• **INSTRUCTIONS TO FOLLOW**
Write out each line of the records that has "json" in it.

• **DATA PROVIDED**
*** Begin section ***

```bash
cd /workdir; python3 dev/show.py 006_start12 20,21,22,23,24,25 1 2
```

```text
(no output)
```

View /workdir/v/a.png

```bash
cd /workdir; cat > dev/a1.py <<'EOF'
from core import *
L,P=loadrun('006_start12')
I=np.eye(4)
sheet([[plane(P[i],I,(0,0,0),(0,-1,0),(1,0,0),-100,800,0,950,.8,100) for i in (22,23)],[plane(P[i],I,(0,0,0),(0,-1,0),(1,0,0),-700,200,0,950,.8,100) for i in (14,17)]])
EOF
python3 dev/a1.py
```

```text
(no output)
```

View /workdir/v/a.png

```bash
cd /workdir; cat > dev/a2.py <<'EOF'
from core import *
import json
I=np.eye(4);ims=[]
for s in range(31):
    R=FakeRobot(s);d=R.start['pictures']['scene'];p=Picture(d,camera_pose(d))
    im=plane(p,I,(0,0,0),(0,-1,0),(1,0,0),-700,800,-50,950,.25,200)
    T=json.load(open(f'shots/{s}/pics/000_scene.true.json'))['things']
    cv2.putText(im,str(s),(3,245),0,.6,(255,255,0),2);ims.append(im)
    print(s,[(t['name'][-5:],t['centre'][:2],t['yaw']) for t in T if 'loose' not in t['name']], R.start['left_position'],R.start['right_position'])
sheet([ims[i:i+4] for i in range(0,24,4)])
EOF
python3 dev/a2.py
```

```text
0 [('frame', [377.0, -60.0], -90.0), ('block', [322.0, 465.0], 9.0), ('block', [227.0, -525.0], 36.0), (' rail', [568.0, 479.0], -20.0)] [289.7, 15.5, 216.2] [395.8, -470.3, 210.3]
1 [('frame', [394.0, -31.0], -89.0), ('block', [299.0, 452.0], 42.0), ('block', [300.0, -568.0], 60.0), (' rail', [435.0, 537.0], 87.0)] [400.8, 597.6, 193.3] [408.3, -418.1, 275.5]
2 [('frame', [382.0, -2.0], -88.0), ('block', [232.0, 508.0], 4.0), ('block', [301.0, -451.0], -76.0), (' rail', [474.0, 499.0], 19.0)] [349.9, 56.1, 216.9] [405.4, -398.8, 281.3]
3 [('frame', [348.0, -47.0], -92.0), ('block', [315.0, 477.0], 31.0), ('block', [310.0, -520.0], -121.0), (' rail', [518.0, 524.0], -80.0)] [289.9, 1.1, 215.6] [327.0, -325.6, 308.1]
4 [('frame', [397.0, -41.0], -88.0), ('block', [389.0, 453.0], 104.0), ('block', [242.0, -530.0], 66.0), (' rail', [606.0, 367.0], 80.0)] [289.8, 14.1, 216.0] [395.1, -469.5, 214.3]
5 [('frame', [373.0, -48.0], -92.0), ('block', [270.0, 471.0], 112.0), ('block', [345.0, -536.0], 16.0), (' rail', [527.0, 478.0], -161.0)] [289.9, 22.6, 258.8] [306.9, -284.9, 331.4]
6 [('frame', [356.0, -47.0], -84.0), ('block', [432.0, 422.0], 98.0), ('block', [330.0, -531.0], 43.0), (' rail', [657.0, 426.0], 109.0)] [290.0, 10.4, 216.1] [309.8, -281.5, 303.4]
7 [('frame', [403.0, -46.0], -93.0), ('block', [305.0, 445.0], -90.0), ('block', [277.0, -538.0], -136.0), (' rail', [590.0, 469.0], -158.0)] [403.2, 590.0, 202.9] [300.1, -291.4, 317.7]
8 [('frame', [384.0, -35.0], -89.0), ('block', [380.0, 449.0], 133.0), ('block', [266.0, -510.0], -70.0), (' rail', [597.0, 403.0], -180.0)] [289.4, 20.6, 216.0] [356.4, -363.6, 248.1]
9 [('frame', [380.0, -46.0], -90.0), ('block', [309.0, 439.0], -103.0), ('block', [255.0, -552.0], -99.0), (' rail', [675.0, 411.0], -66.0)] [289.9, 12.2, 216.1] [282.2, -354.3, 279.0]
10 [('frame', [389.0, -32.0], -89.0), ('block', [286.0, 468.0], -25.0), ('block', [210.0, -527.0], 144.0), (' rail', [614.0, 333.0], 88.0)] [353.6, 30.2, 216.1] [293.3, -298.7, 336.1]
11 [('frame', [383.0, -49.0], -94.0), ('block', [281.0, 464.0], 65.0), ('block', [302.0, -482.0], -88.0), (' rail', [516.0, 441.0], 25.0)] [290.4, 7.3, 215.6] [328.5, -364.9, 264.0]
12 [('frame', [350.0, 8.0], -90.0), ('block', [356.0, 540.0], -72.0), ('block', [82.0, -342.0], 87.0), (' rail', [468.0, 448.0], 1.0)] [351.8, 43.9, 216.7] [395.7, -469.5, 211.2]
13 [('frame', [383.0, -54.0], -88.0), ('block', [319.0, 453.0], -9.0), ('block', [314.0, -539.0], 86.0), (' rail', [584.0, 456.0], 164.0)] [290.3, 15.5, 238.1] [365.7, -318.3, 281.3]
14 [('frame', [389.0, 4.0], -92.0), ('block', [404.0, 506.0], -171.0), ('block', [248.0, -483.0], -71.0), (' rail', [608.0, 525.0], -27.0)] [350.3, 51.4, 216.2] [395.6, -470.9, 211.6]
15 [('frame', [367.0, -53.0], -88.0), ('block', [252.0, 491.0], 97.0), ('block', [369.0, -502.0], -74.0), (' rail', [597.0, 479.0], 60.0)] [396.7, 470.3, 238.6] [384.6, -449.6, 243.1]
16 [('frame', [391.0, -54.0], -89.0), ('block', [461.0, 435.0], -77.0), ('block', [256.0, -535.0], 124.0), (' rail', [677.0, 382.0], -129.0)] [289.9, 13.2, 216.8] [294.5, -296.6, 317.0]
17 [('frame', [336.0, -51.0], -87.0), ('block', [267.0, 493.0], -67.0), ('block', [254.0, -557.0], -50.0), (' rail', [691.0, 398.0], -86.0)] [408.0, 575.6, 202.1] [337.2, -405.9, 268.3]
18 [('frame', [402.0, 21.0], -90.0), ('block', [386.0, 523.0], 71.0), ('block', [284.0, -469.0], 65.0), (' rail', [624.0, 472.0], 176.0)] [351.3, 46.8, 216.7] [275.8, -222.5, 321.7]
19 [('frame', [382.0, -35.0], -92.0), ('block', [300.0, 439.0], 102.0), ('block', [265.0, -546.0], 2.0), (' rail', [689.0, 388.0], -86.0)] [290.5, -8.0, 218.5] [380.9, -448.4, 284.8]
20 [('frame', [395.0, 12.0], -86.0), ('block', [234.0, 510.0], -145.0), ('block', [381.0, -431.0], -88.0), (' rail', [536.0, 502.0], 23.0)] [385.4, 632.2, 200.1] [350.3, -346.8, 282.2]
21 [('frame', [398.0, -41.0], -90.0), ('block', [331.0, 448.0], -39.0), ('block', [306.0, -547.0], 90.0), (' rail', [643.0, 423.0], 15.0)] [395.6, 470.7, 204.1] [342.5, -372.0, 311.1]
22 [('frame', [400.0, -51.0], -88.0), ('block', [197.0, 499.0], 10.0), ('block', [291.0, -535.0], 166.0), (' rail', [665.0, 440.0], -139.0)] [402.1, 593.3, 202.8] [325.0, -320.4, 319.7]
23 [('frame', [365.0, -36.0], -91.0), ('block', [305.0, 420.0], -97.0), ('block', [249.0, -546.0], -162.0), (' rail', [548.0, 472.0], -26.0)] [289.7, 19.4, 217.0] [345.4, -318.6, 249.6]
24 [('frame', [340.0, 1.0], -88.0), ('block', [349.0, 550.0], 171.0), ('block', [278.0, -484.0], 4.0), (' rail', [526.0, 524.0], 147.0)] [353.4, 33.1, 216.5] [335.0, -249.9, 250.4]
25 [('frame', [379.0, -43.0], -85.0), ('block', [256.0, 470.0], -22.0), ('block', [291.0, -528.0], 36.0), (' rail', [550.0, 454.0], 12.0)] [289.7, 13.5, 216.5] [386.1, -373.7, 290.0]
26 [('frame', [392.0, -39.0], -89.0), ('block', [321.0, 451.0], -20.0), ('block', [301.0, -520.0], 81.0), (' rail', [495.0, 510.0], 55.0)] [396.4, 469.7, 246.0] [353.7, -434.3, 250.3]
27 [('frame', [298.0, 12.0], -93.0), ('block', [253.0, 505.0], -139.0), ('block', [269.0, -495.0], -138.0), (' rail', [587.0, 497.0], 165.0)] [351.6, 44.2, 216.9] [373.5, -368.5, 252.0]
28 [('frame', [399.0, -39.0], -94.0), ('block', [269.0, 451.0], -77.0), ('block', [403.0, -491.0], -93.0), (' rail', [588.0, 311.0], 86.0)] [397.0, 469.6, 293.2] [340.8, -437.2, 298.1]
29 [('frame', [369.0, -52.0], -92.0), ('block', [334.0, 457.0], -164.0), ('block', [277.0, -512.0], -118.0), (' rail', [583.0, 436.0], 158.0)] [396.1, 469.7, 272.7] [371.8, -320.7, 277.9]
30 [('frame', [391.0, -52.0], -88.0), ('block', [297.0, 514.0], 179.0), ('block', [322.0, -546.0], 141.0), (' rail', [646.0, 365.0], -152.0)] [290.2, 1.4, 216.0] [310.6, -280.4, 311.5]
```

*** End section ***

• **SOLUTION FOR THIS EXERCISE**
import json
    T=json.load(open(f'shots/{s}/pics/000_scene.true.json'))['things']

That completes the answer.